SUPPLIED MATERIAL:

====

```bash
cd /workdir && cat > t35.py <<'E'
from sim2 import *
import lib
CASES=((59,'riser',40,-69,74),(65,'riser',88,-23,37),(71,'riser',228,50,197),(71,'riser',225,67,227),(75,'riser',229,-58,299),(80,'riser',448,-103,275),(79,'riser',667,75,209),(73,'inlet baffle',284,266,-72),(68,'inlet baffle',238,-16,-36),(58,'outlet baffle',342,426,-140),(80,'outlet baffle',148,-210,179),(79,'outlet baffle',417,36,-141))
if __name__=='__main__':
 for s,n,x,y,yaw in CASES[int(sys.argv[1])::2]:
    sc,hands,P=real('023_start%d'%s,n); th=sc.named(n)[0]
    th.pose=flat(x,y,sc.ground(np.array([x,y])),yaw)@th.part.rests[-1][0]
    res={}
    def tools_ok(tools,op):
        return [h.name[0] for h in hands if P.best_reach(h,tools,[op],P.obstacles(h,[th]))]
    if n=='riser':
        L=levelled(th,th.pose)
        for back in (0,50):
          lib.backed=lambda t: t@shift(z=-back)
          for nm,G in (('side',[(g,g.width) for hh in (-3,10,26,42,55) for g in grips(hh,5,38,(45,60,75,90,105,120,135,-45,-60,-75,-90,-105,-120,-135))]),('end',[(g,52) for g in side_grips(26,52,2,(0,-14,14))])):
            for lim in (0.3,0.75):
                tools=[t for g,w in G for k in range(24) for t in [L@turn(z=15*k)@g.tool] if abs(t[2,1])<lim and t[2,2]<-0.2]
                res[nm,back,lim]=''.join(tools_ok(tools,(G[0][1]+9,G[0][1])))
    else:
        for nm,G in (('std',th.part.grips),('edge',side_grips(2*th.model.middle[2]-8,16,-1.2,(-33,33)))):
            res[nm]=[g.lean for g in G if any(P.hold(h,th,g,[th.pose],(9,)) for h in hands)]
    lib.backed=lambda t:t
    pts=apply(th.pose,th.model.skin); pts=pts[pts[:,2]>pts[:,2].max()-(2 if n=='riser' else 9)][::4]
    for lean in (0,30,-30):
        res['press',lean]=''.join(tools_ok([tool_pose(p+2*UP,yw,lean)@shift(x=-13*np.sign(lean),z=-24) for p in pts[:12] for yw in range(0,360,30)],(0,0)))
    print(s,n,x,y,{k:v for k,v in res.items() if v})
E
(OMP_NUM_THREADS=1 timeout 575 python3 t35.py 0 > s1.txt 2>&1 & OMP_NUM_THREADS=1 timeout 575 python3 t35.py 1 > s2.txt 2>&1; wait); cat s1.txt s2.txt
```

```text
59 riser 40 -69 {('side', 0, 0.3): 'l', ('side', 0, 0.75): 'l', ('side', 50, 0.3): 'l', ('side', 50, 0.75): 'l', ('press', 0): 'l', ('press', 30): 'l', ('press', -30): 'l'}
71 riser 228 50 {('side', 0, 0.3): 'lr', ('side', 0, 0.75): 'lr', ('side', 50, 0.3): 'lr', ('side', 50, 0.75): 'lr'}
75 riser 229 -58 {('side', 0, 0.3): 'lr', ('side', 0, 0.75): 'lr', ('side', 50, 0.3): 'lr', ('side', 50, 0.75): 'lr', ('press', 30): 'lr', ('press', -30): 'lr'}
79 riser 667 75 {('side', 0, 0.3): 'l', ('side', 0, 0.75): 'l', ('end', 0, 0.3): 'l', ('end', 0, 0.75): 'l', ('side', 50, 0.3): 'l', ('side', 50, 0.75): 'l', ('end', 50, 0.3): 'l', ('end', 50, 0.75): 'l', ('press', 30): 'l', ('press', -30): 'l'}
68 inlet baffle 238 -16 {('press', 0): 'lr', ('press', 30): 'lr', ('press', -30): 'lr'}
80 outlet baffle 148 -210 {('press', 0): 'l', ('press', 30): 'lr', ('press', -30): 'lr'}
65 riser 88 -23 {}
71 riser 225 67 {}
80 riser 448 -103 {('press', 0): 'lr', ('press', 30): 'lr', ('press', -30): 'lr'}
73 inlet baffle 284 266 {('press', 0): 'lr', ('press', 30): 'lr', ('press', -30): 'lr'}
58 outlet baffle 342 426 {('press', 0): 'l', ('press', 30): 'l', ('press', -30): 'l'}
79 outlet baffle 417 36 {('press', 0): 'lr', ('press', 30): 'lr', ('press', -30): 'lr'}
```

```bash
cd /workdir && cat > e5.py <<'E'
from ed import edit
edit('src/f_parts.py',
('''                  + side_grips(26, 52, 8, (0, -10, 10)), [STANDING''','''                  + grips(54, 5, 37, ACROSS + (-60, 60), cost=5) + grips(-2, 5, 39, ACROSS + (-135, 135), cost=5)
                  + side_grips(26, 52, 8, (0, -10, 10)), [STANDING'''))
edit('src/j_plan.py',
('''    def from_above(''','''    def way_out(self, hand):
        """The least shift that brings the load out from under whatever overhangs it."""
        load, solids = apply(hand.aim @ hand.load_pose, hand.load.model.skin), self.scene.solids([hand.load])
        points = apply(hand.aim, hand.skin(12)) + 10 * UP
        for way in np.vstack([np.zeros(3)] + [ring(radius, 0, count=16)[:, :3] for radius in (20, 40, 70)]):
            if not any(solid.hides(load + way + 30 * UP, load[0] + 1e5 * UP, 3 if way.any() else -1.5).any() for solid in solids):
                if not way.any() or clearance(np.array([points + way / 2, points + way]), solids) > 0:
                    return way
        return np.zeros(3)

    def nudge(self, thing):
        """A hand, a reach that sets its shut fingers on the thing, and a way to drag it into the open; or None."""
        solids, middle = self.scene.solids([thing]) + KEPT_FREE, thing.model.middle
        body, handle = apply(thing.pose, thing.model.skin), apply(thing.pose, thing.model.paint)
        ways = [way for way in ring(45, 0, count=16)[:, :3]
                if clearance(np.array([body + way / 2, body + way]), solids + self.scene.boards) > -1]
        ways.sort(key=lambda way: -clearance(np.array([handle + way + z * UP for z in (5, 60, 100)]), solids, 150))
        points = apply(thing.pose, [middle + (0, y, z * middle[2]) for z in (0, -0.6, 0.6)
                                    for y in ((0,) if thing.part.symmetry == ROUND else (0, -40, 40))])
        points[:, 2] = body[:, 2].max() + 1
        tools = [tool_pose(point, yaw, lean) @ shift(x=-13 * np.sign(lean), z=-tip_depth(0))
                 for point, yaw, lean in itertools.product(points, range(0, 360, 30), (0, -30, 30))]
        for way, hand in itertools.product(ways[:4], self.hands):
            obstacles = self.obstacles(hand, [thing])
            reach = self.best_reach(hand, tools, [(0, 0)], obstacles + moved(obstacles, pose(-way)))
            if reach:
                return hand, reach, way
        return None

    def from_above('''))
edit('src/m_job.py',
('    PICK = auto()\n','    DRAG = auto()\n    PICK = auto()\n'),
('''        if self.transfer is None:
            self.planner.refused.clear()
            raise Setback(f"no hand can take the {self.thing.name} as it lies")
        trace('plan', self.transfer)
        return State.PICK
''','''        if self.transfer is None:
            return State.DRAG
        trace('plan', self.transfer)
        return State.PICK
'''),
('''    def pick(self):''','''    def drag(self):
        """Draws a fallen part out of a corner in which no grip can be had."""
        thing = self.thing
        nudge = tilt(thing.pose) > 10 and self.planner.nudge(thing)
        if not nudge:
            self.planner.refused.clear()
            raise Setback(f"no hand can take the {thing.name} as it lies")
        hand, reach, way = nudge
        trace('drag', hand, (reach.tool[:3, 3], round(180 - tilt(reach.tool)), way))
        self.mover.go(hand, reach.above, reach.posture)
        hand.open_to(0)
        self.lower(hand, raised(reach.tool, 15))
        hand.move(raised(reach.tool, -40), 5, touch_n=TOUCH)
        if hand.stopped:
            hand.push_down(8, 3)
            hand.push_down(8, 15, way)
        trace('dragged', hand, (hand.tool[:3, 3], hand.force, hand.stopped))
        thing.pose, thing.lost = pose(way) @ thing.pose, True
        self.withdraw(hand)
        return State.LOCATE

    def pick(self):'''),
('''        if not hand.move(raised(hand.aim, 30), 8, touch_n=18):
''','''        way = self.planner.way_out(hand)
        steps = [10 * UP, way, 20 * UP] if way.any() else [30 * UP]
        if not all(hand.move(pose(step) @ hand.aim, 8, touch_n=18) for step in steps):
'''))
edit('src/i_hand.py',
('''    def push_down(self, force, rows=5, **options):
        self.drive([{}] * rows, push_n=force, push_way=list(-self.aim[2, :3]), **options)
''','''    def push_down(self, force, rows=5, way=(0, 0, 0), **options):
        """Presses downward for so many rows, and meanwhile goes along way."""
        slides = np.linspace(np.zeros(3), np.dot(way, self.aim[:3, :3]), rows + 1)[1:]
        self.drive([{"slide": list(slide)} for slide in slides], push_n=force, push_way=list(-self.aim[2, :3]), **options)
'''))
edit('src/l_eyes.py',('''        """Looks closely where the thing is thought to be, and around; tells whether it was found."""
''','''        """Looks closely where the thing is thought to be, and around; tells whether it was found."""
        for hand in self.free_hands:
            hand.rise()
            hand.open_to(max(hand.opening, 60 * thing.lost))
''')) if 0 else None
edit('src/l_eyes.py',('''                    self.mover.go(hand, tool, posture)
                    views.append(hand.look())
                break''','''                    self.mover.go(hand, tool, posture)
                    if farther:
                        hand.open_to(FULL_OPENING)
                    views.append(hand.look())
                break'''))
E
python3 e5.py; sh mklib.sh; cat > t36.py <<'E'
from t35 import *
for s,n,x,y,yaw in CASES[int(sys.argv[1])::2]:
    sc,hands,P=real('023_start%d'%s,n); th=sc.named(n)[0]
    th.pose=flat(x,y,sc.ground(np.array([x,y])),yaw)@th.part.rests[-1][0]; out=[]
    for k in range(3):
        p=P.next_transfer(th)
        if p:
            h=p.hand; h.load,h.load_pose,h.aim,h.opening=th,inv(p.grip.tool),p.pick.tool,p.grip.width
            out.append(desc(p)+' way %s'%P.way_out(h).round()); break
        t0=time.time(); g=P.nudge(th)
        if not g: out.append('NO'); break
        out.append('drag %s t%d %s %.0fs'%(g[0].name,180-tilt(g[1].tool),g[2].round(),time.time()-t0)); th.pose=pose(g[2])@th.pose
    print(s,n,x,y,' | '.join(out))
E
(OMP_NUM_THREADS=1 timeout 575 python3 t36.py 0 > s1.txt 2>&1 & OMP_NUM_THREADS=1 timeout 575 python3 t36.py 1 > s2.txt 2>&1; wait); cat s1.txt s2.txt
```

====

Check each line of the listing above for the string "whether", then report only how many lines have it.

2